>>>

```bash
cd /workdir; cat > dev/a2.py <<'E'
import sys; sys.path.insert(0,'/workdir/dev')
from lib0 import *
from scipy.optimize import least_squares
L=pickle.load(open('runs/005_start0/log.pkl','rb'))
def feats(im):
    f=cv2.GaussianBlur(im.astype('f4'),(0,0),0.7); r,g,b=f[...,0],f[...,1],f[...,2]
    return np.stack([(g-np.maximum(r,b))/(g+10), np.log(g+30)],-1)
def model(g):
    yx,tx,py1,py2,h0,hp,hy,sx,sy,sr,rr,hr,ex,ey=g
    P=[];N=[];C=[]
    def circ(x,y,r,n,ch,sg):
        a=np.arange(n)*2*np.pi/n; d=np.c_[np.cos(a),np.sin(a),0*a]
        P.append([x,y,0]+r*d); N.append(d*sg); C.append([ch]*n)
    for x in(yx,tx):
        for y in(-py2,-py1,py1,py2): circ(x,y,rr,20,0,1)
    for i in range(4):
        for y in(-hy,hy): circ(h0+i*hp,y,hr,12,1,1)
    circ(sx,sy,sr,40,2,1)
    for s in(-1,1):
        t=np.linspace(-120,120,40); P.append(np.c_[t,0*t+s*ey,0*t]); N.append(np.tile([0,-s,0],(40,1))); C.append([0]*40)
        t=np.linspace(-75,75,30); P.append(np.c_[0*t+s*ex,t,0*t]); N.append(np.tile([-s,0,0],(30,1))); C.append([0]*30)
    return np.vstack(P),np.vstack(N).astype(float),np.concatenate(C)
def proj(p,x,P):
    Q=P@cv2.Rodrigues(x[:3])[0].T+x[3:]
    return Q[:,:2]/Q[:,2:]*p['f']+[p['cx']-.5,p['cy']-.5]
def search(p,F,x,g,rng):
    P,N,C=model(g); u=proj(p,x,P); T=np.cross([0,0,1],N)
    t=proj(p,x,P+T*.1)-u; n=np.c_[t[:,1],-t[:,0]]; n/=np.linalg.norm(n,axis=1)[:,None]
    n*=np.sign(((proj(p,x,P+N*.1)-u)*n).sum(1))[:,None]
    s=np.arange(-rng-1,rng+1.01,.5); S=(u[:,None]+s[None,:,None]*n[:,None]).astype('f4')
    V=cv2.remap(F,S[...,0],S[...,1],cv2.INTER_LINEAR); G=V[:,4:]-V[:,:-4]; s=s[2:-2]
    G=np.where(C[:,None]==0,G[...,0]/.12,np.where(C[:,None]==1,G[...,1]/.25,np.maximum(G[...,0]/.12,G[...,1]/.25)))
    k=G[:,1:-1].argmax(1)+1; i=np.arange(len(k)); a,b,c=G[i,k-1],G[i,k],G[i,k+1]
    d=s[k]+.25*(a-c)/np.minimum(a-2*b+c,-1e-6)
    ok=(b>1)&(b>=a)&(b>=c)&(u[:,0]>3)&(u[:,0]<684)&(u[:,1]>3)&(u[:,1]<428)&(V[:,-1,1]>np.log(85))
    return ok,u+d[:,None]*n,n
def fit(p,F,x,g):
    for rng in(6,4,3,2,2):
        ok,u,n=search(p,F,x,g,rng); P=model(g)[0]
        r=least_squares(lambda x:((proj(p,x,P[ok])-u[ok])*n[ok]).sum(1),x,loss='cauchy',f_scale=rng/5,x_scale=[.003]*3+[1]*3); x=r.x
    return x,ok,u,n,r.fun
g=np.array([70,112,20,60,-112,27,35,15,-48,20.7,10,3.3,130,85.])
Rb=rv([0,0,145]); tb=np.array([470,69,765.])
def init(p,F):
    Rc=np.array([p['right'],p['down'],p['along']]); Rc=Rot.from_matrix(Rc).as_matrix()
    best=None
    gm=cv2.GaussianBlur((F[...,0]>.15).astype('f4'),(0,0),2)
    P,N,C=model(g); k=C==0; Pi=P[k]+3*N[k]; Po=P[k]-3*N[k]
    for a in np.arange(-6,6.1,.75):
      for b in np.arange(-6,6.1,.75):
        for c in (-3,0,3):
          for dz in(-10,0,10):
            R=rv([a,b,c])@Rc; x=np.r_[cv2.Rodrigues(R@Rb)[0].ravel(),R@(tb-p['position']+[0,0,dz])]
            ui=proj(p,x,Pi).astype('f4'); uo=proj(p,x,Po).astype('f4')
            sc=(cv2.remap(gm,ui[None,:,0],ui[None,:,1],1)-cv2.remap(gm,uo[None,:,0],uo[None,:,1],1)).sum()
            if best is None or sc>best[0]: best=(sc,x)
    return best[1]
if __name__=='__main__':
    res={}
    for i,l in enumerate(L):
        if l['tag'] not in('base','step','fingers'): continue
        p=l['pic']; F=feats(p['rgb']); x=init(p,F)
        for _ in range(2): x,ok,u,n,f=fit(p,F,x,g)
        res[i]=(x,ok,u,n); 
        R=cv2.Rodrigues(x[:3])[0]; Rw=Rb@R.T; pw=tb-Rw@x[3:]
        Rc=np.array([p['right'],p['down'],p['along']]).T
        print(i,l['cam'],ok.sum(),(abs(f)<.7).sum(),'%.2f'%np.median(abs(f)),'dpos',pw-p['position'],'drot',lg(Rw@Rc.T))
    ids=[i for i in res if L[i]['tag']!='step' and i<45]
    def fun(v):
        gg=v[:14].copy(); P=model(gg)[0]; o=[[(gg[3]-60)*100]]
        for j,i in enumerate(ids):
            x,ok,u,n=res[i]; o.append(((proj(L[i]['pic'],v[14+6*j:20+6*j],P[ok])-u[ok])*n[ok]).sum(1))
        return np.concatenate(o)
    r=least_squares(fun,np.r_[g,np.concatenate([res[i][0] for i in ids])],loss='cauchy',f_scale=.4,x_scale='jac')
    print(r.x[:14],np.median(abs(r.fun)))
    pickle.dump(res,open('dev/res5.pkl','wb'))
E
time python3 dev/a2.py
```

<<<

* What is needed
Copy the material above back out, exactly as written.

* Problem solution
```bash
cd /workdir; cat > dev/a2.py <<'E'
import sys; sys.path.insert(0,'/workdir/dev')
from lib0 import *
from scipy.optimize import least_squares
L=pickle.load(open('runs/005_start0/log.pkl','rb'))
def feats(im):
    f=cv2.GaussianBlur(im.astype('f4'),(0,0),0.7); r,g,b=f[...,0],f[...,1],f[...,2]
    return np.stack([(g-np.maximum(r,b))/(g+10), np.log(g+30)],-1)
def model(g):
    yx,tx,py1,py2,h0,hp,hy,sx,sy,sr,rr,hr,ex,ey=g
    P=[];N=[];C=[]
    def circ(x,y,r,n,ch,sg):
        a=np.arange(n)*2*np.pi/n; d=np.c_[np.cos(a),np.sin(a),0*a]
        P.append([x,y,0]+r*d); N.append(d*sg); C.append([ch]*n)
    for x in(yx,tx):
        for y in(-py2,-py1,py1,py2): circ(x,y,rr,20,0,1)
    for i in range(4):
        for y in(-hy,hy): circ(h0+i*hp,y,hr,12,1,1)
    circ(sx,sy,sr,40,2,1)
    for s in(-1,1):
        t=np.linspace(-120,120,40); P.append(np.c_[t,0*t+s*ey,0*t]); N.append(np.tile([0,-s,0],(40,1))); C.append([0]*40)
        t=np.linspace(-75,75,30); P.append(np.c_[0*t+s*ex,t,0*t]); N.append(np.tile([-s,0,0],(30,1))); C.append([0]*30)
    return np.vstack(P),np.vstack(N).astype(float),np.concatenate(C)
def proj(p,x,P):
    Q=P@cv2.Rodrigues(x[:3])[0].T+x[3:]
    return Q[:,:2]/Q[:,2:]*p['f']+[p['cx']-.5,p['cy']-.5]
def search(p,F,x,g,rng):
    P,N,C=model(g); u=proj(p,x,P); T=np.cross([0,0,1],N)
    t=proj(p,x,P+T*.1)-u; n=np.c_[t[:,1],-t[:,0]]; n/=np.linalg.norm(n,axis=1)[:,None]
    n*=np.sign(((proj(p,x,P+N*.1)-u)*n).sum(1))[:,None]
    s=np.arange(-rng-1,rng+1.01,.5); S=(u[:,None]+s[None,:,None]*n[:,None]).astype('f4')
    V=cv2.remap(F,S[...,0],S[...,1],cv2.INTER_LINEAR); G=V[:,4:]-V[:,:-4]; s=s[2:-2]
    G=np.where(C[:,None]==0,G[...,0]/.12,np.where(C[:,None]==1,G[...,1]/.25,np.maximum(G[...,0]/.12,G[...,1]/.25)))
    k=G[:,1:-1].argmax(1)+1; i=np.arange(len(k)); a,b,c=G[i,k-1],G[i,k],G[i,k+1]
    d=s[k]+.25*(a-c)/np.minimum(a-2*b+c,-1e-6)
    ok=(b>1)&(b>=a)&(b>=c)&(u[:,0]>3)&(u[:,0]<684)&(u[:,1]>3)&(u[:,1]<428)&(V[:,-1,1]>np.log(85))
    return ok,u+d[:,None]*n,n
def fit(p,F,x,g):
    for rng in(6,4,3,2,2):
        ok,u,n=search(p,F,x,g,rng); P=model(g)[0]
        r=least_squares(lambda x:((proj(p,x,P[ok])-u[ok])*n[ok]).sum(1),x,loss='cauchy',f_scale=rng/5,x_scale=[.003]*3+[1]*3); x=r.x
    return x,ok,u,n,r.fun
g=np.array([70,112,20,60,-112,27,35,15,-48,20.7,10,3.3,130,85.])
Rb=rv([0,0,145]); tb=np.array([470,69,765.])
def init(p,F):
    Rc=np.array([p['right'],p['down'],p['along']]); Rc=Rot.from_matrix(Rc).as_matrix()
    best=None
    gm=cv2.GaussianBlur((F[...,0]>.15).astype('f4'),(0,0),2)
    P,N,C=model(g); k=C==0; Pi=P[k]+3*N[k]; Po=P[k]-3*N[k]
    for a in np.arange(-6,6.1,.75):
      for b in np.arange(-6,6.1,.75):
        for c in (-3,0,3):
          for dz in(-10,0,10):
            R=rv([a,b,c])@Rc; x=np.r_[cv2.Rodrigues(R@Rb)[0].ravel(),R@(tb-p['position']+[0,0,dz])]
            ui=proj(p,x,Pi).astype('f4'); uo=proj(p,x,Po).astype('f4')
            sc=(cv2.remap(gm,ui[None,:,0],ui[None,:,1],1)-cv2.remap(gm,uo[None,:,0],uo[None,:,1],1)).sum()
            if best is None or sc>best[0]: best=(sc,x)
    return best[1]
if __name__=='__main__':
    res={}
    for i,l in enumerate(L):
        if l['tag'] not in('base','step','fingers'): continue
        p=l['pic']; F=feats(p['rgb']); x=init(p,F)
        for _ in range(2): x,ok,u,n,f=fit(p,F,x,g)
        res[i]=(x,ok,u,n); 
        R=cv2.Rodrigues(x[:3])[0]; Rw=Rb@R.T; pw=tb-Rw@x[3:]
        Rc=np.array([p['right'],p['down'],p['along']]).T
        print(i,l['cam'],ok.sum(),(abs(f)<.7).sum(),'%.2f'%np.median(abs(f)),'dpos',pw-p['position'],'drot',lg(Rw@Rc.T))
    ids=[i for i in res if L[i]['tag']!='step' and i<45]
    def fun(v):
        gg=v[:14].copy(); P=model(gg)[0]; o=[[(gg[3]-60)*100]]
        for j,i in enumerate(ids):
            x,ok,u,n=res[i]; o.append(((proj(L[i]['pic'],v[14+6*j:20+6*j],P[ok])-u[ok])*n[ok]).sum(1))
        return np.concatenate(o)
    r=least_squares(fun,np.r_[g,np.concatenate([res[i][0] for i in ids])],loss='cauchy',f_scale=.4,x_scale='jac')
    print(r.x[:14],np.median(abs(r.fun)))
    pickle.dump(res,open('dev/res5.pkl','wb'))
E
time python3 dev/a2.py
```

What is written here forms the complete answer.